Actually, the first critical element built "in the way of" Cambrai was the late 50s Royal York Hotel addition.
 
Except how much of today's skyline would have been built? I am sure that a lot of people would have objected to, for example, the CN Tower "spoiling the view corridor".

The skyline would probably look similar. The CN Tower is slender, and there would be room to manoeuvre in terms of its placement on the railway lands. Its present location doesn't align with University Avenue, so it wouldn't ruin an axial view corridor. It could be placed to fit in between some of those classical skyscrapers in the Vimy Circle perspective. With sensitivity, a cityscape can accommodate a lot of eras of projects and look beautiful; city-building doesn't have to be some battle for supremacy of view corridors versus skyscrapers, and heritage preservation or contemporary development. It takes a sophisticated culture of planning and building to realize this.

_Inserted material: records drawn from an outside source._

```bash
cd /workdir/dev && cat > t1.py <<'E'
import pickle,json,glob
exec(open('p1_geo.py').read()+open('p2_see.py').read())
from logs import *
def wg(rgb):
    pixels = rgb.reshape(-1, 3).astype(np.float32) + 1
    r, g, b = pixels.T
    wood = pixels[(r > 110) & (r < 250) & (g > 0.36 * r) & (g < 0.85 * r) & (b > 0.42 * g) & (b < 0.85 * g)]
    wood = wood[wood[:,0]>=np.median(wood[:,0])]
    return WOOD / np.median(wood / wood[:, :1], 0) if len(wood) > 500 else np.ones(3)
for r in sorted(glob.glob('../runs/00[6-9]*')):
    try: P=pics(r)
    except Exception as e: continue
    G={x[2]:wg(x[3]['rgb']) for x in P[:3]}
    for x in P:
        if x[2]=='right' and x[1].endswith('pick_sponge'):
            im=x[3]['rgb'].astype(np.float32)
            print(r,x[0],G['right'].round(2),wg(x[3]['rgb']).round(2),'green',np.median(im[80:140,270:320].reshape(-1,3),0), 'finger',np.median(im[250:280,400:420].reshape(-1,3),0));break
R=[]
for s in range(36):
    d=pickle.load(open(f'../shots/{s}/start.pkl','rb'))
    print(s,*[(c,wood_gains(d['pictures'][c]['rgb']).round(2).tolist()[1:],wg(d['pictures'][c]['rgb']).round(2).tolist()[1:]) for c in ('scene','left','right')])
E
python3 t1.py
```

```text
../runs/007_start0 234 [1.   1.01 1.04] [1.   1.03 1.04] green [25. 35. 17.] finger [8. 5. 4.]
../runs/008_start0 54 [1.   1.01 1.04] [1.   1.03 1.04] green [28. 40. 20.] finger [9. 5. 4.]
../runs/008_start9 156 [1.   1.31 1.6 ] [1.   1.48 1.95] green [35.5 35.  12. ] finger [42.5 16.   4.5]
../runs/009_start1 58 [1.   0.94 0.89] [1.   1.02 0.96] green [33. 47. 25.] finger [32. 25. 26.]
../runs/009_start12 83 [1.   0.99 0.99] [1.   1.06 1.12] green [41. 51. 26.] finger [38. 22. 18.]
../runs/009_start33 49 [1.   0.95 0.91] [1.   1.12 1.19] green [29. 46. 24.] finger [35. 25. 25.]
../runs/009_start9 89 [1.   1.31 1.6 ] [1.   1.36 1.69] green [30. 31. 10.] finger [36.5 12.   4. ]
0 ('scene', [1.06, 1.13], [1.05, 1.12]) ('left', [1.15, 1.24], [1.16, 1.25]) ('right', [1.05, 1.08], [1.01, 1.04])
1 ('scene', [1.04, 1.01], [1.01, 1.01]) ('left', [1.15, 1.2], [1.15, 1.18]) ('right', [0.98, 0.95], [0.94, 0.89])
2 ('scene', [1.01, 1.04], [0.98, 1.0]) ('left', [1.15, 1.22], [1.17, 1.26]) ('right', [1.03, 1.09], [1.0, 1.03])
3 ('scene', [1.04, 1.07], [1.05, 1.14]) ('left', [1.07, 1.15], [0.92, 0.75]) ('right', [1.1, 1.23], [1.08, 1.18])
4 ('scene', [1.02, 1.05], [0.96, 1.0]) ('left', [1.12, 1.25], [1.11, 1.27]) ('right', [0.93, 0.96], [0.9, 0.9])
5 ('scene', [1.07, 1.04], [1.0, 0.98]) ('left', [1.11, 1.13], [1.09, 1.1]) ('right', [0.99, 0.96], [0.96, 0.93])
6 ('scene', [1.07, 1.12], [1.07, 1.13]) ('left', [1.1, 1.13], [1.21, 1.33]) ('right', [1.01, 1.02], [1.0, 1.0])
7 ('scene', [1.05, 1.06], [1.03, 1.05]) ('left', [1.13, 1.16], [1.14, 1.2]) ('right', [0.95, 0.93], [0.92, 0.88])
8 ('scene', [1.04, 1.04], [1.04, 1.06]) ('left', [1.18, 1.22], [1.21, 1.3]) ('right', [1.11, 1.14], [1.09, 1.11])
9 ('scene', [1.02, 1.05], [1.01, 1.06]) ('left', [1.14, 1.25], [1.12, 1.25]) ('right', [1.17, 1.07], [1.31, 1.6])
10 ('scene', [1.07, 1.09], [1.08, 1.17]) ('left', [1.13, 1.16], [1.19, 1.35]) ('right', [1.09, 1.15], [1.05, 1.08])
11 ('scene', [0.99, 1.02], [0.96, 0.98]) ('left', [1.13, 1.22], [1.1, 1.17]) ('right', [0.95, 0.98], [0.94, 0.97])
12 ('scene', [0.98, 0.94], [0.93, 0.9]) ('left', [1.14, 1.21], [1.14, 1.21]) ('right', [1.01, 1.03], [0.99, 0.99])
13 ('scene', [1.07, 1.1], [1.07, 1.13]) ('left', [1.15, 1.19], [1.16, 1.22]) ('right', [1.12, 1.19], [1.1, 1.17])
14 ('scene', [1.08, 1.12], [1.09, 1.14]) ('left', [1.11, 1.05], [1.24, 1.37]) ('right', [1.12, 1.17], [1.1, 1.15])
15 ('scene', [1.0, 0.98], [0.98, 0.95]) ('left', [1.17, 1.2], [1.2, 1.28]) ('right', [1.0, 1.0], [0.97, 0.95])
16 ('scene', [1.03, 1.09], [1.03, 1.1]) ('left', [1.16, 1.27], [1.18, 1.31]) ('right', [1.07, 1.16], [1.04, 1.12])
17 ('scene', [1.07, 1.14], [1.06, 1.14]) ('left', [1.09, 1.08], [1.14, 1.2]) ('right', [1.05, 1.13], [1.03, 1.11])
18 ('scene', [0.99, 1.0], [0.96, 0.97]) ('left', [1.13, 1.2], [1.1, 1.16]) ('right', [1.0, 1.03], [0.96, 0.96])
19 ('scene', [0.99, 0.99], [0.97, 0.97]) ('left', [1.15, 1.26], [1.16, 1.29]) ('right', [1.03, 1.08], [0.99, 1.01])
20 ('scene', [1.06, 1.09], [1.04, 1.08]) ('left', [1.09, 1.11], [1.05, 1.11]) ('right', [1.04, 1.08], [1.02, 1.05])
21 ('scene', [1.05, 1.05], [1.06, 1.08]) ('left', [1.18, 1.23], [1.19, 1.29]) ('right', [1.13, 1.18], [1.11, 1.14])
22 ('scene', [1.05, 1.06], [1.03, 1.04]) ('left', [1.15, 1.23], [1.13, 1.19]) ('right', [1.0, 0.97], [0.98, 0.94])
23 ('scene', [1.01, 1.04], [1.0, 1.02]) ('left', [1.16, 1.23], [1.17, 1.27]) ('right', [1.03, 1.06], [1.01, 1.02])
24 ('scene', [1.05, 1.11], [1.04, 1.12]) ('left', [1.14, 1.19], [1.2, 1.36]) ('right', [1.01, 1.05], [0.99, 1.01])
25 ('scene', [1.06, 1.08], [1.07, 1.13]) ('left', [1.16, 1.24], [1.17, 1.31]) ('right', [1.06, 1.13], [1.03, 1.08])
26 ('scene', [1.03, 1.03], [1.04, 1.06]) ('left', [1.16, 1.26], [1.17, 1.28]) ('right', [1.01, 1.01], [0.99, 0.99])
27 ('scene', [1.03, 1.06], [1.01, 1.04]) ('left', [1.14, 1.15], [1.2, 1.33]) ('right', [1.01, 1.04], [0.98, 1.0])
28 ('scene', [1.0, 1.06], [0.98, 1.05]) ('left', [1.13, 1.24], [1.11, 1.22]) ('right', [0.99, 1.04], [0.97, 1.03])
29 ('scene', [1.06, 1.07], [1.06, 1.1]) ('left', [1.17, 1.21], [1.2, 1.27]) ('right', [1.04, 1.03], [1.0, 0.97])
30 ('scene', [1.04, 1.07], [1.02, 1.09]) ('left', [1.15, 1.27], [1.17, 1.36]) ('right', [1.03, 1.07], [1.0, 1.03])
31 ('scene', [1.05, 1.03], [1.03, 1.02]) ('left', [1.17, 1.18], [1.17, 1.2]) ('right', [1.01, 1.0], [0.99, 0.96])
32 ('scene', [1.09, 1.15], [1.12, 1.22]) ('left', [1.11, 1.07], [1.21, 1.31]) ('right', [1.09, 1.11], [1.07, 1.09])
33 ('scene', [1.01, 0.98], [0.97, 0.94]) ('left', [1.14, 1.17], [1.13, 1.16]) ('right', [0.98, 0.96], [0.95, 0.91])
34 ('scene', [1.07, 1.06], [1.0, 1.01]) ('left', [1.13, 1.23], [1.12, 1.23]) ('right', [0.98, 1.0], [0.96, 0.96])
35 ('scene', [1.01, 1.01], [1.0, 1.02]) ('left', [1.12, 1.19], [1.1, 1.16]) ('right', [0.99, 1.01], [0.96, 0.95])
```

Few other buildings of the present skyline would interfere with an axial view corridor on Cambrai Avenue. One exception would be Citibank Place, whose absence wouldn't be missed at all. It's possible that the skyline might have been more interestingly arranged if planners had more of a vision for shaping it guided by heritage rather than assuming a blank slate and filling it with rectangular towers--which is essentially the case when any heritage was deemed unimportant, even the monumental work at King and Bay of one of the best architectural firms in the world at one point, Carrere and Hastings.

This discussion supposes that the buildings in the drawings would have actually been built around the circle and that they wouldn't have been demolished in the 1950s-1960s.